Wednesday, August 10, 2016

Oh, deer

published in the South Shore Breaker - August 10, 2016
How was I to know when we moved to one of the busiest roads in town that my biggest gardening challenge would be the deer that come to taste the delicacies? 
We spent over seven years living in the country, and had a small herd of deer who traveled through our fields and feasted on the apples produced by our century old trees. I did learn to be quite creative in protecting our small vegetable boxes. Our veggie gardens werent the picture perfect gardens you see in magazines. Our gardens were draped with chicken wire to keep the deer from snacking.
two members of a herd of deer that wandered our country property
When we moved to our home in the country there was absolutely no landscaping and we had to start from scratch. Twenty acres of hay fields marched right up to the house. No cut grass. No flowers or shrubs. The first year, our flower garden was a four foot square planted with transplants from our Ontario home. Over the next five summers, our gardens expanded dramatically. Enhancements is what we called them, because I would never admit that I was creating more work for myself. The gardens were my pride and joy, and they were a never ending source of wonder for learning about nature. One summer kept us close to home because of health issues, but I had lots to keep me busy in tending to the gardens as well as trying to capture their beauty in photographs. My husband still kids me about spending an hour outside taking pictures of water drops on blades of grass after a summer rain. He says it takes a special mind to be entertained so easily. I take that as a compliment, wouldnt you?
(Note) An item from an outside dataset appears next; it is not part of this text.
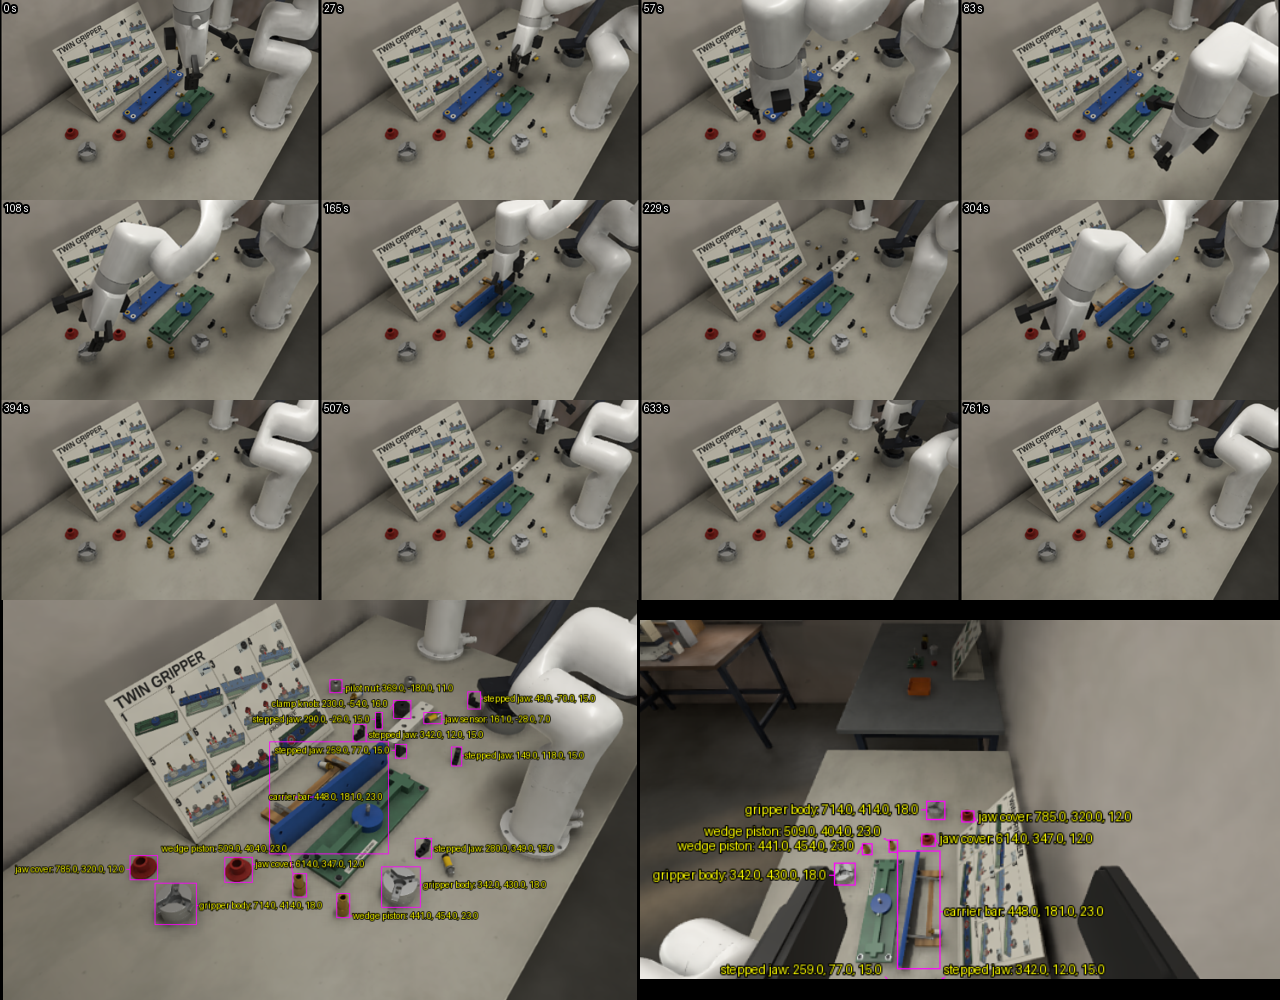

Although the deer enjoyed many of our vegetables, they never bothered with our flower gardens. Until we moved to town.

One of the first things I did when we prepared to list our country home for sale was to divide and pot up some of our perennials. Those poor plants languished in pots for almost two years before we finally received an offer for our house that actually closed. My first priority, before we moved any furniture, was to move my flowers. We loaded up our trailer with flowers and rocks. Yes, rocks. We slogged away in 30 degree heat and unloaded all the goodies and put them in the backyard behind the new house. We went back to our country home for the night and when we returned the next day I made a discovery. I found out that the deer in town had a party over night and we supplied the buffet. All of those plants that I cared for in pots for two years, and they were chewed down to the roots in one night.
Well, we got all our furniture moved on the long weekend last August, and before I got all the boxes unpacked I had gardens planted at the front of the house. I do have my priorities and plants outrank kitchen supplies. Our new neighbours must have wondered what kind of green thumb I had when all the flowers I was planting were stubs of green.

We have our backyard fenced now, but my ongoing battle continues in the front yard. Contrary to advice from gardening experts who say that the summer is not the time to move perennials, I have been digging up and moving all the deer delicacies to the backyard. Thankfully, there are some plants left that seem to be untouched. Most of our neighbours are tearing up their lawns and putting down new sod in their battle against cinch bugs, but thats another story and we havent faced that battle yet.
time stood still in the dappled shade of the Centennial Trail
As much as I am frustrated about the challenges of deer devouring the gardens, I am happy that we didnt leave nature behind when we moved from the country. A couple of weeks ago, I was walking alone on the Centennial Trail. This is something that rarely happens, because I am owned by two dogs and they dont like the idea of me walking alone. The trail was quiet and dappled shade danced in the soft breeze. I looked up and a doe was standing at the edge of the trail about thirty feet in front of me. I stopped and we took a long look at each other. Time seemed to stand still. It was magical. I was carrying my pocket camera, and ever so slowly removed it from my pouch to try to capture the moment. One click of the shutter and the doe leaped across the path and into the woods. I managed to catch another shot of her peeking out from behind some trees before we parted ways. 
a magical moment connecting with nature
I try to remember that magical feeling on the mornings when I take a close look at our front garden and realize that we had visitors the night before. That brief moment of captivation is something special to focus on.

1 comment:

  1. Lovely article Sara! Deer me is right! I'd love to read about your decision to move from rural to urban. (As if you were short on topics haha)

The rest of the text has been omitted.